One man, who was just a few metres away from yesterday morning’s shoot-out between security guards and gunmen, scoffed when asked how many shots were fired.

“Dem cyaan count,” he said, “it mus’ be more than 30 shot.” He surmised from the sounds that most of the shots were from “pistols” on “automatic”.

Born in West Kingston in 1980, but resident in St Elizabeth since he was five years old, the eyewitness, who declined to be identified, said he grew up hearing horror stories about gun battles involving politically tribalised gangs in the 1970s and 80s. So when the shooting started, his first thought was, “It come een like me deh a Tivoli…”

Fright gave him wings and he quickly found a hiding place.

Just before the shooting started, the eyewitness said he noticed a Guardsman van pull up — as usual in the mornings — close to the sidewalk in front of the Western Union outlet. He theorised that the attackers must have been waiting.

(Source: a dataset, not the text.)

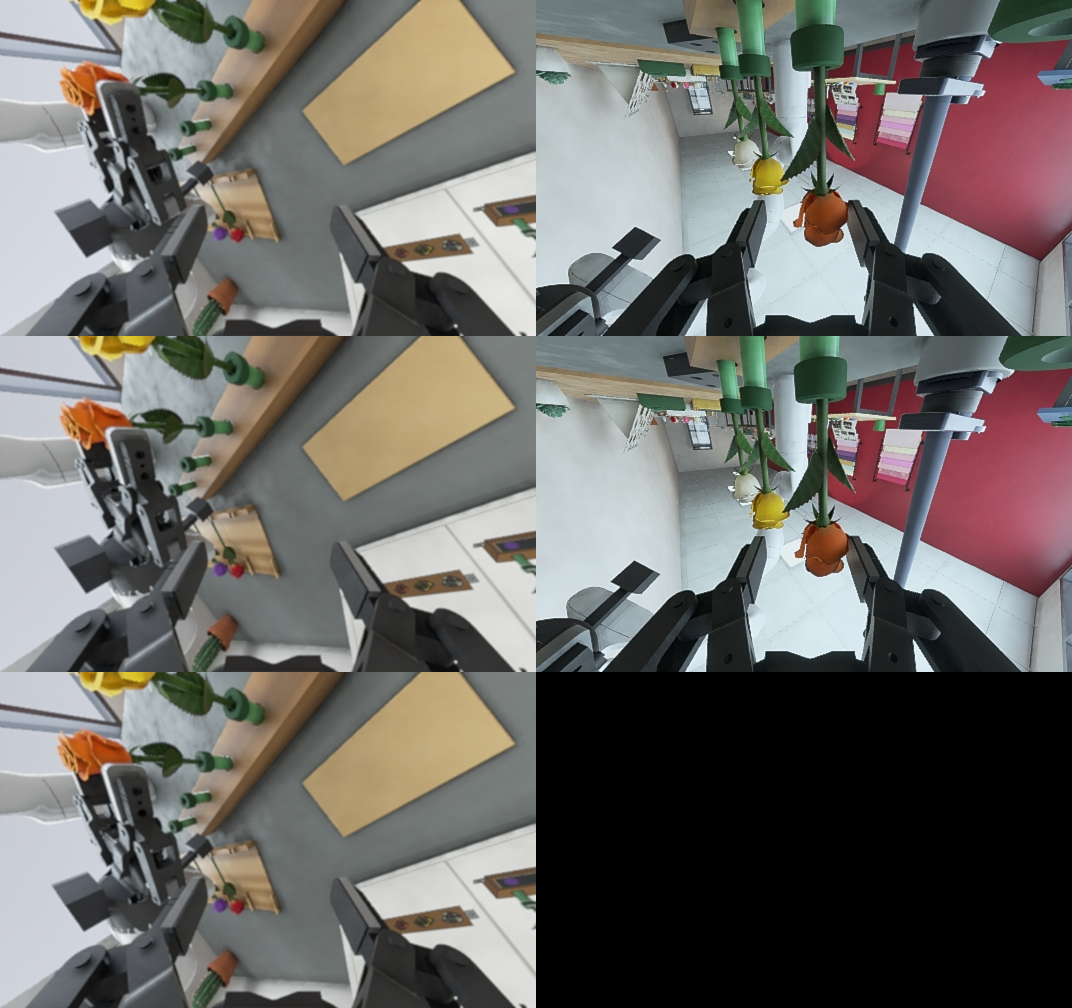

When the shooting stopped, he saw one man, whom he presumed to be one of the criminals, walking away with a gun in his hand. He described the man as looking “official”, in a white shirt, black pants, and white hat. “The man almost look like one of the security guard, but him wasn’t…” he said.

Yvonne, an office worker, had walked past the scene just a few minutes before and was settling down at her workplace across the road when the shooting started. “Pi, pi, pi, pi, pow, pow, pow… mi nevah hear nuttin like that before,” she told the Observer.

Like many others in Santa Cruz, who have grown weary of hold-ups and attempted hold-ups in recent years, the male eyewitness called for a coordinated anti-crime camera surveillance system.

“Santa Cruz needs some camera right around the town to help [police] catch criminals,” he said.